4. В Полтаве
Тихая Полтава - не то, что голодный промышленный Харьков - и цела, и сыта. Оба вокзала не тронуты. Сохранён даже мост через Ворсклу. Так же, как при немцах, гудит пчелиным роем городской базар.
Пьяное ликование возле ларьков, целуются: кончилась война, Германия капитулировала. Много калек на костылях - ходят в "героях". К ним относятся уважительно, милиция пока их не хватает.
В двух семьях меня встретили плачем: погибли под Берлином Лёнька Могила и Николай Широбоков. Лёнька выпросился из СМЕРШа на передовую, командовал батальоном пехоты.

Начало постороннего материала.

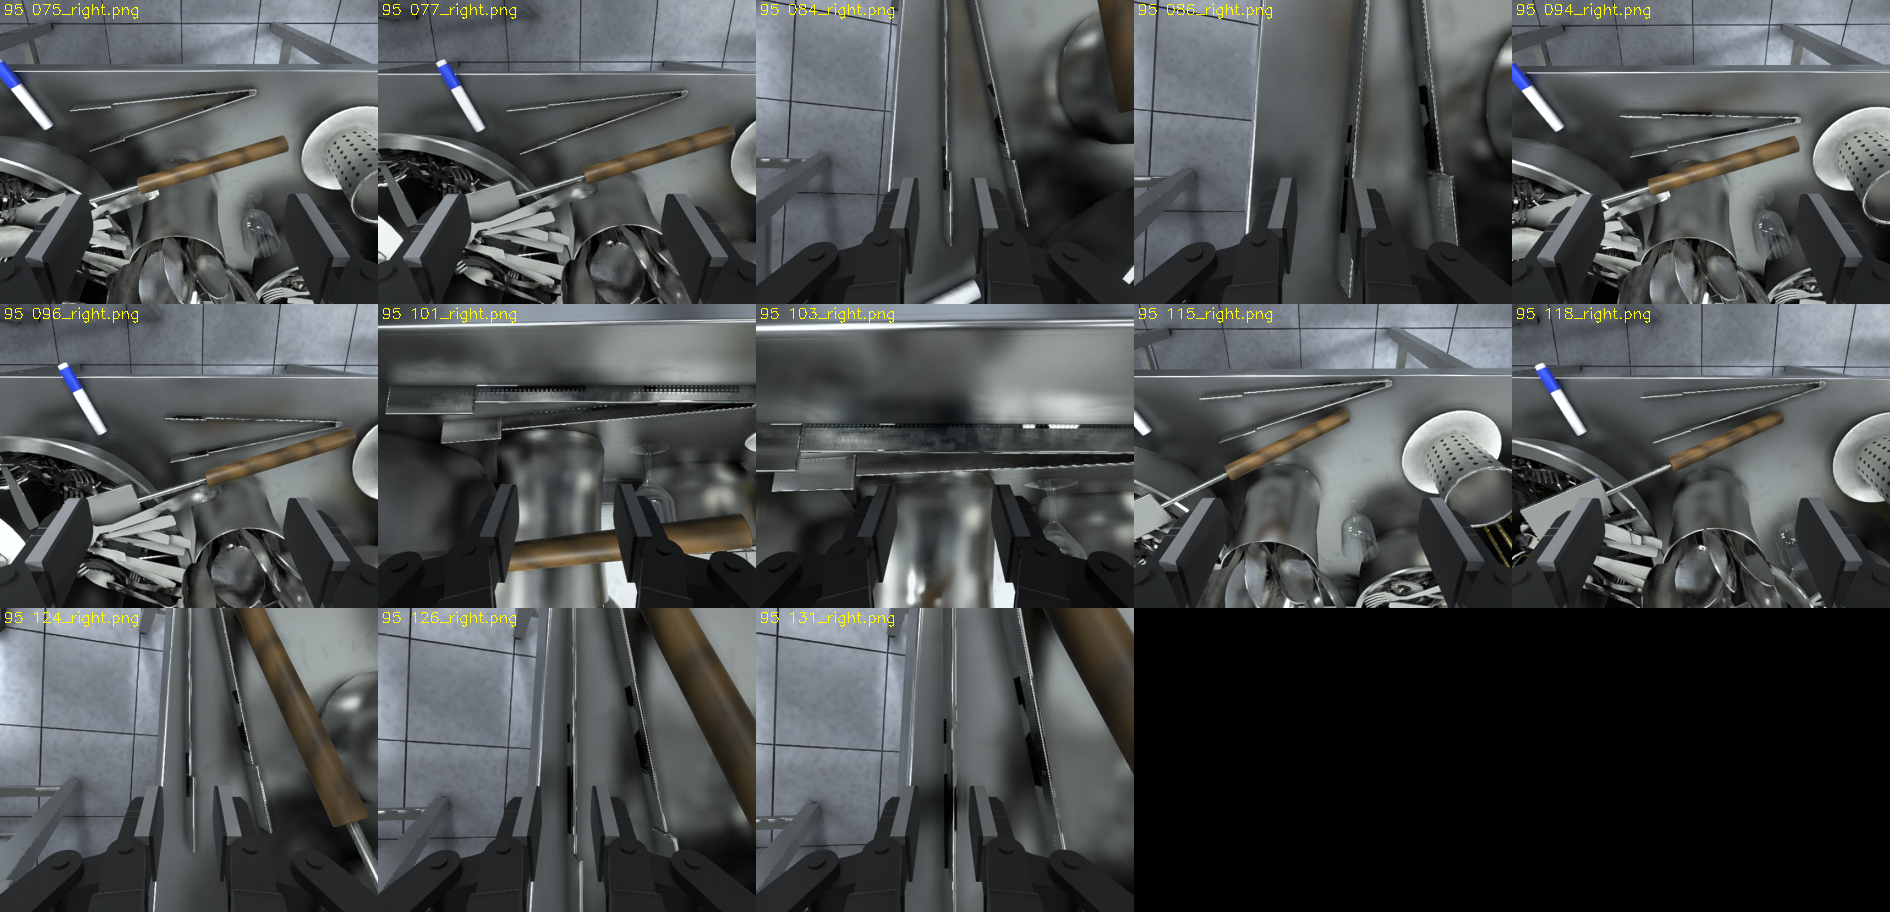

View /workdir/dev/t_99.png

Широбокова "сослали" на передовую; не сработался с парткомом, приписали кражу вагона картошки, якобы спроваженного на базар.
Умер Володя Пиддячий.
На Садовой-10, в нашей бывшей конспиративной квартире, заколочены окна. Танька ушла на войну, Анна Ананьевна уехала куда-то к родственникам.
Самогонщица Лена Кириленко жила с младшей дочерью всё там же, в Кривляном переулке. Ничего не известно было про старшую её дочь Галю.
Раевский был дома.
- Лиля не вернулась из Германии? - спросил я, зная, что это самое больное место родительского сердца Дмитрия Алексеевича.
Он покачал головой.
- И ничего не слышно?
- Ничего.
Погрустили. Выпили. Разошлись. И ни слова о подполье и партизанской страде, что два года тому назад нас всецело занимали.
Зашел повидаться с Ганной. Она жила теперь не у Пархоменок, а в Кривляном переулке, возле Лены Кириленко.
У Ганны встретил меня лаем белый Бобка. Ганна вышла на крыльцо. Не сразу узнала, кто перед ней. Узнала - заплакала.